According to IDPH, areas of substantial transmission "are considered by the CDC to be those with 50 to 99 cases per 100,000 people over a 7-day period. Areas of high transmission are considered to be those with more than 100 cases per 100,000 people over a 7-day period."

IDPH pointed to the CDC's data on the delta variant showing the variant is considerably more contagious than other strains and spreads more than twice as easily from person to person.

Chicago Department of Public Health Commissioner Dr.
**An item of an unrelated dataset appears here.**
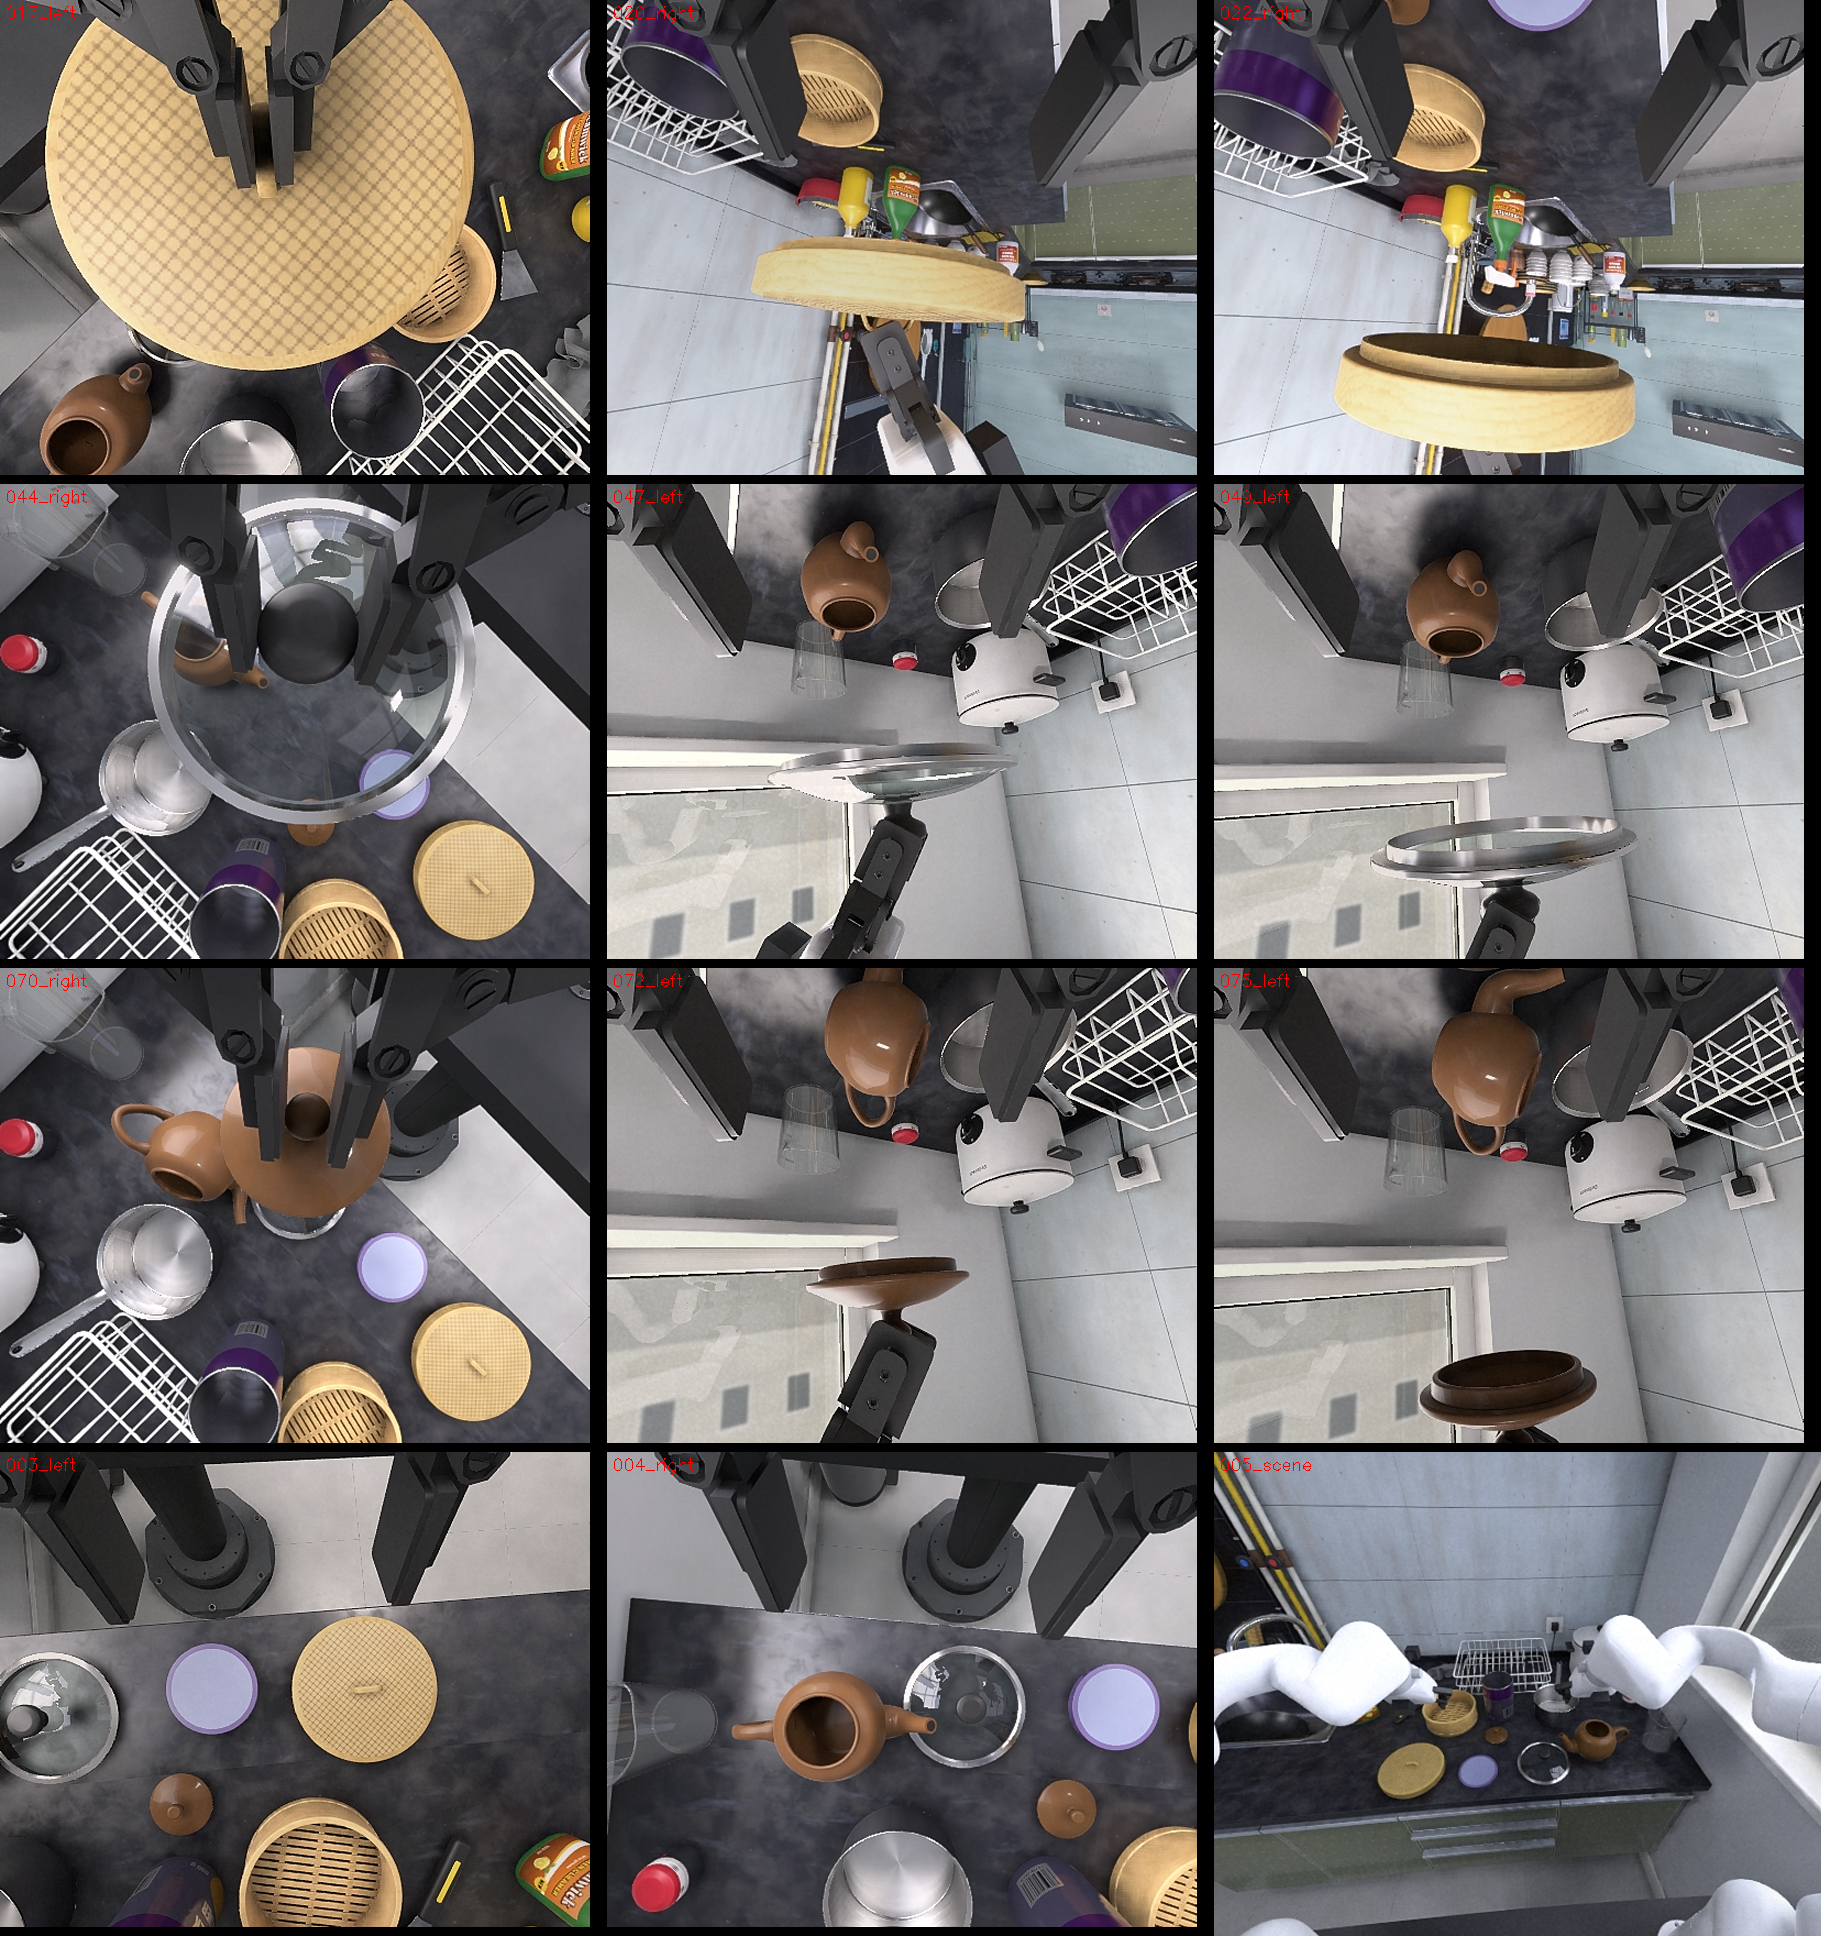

Allison Arwady said Tuesday prior to the announcement from IDPH that the city will not likely impose a mask mandate unless data shows a "high risk."

"My feeling is, we want to make sure if we are moving to particularly mandate around masking again, even for people who are unvaccinated, I want to do that based on our local data and our local risk," Arwady said. "And I want to do it at a time where really the risk is significantly higher."

Arwady said the latest CDC guidance was likely not as related to Chicago data as it was to areas of more pushback around COVID-19 vaccinations. She added that the new recommendations do not relate to the efficacy of the vaccine.

"I want to be clear that if there are recommendations around masking, it is not because the vaccines are not working and I think that's where there's been, sometimes some pushback. It just has to do with where there are a lot of people not vaccinated, there's more opportunity for [COVID-19] to spread," Arwady said.

Arwady, Ezike and IDPH continue to encourage Illinois residents to get vaccinated.

"According to CDC, the Delta variant is causing some vaccine breakthrough infections, but even so, most breakthrough infections are mild, and the vaccines are preventing severe illness, hospitalization, and death," IDPH said.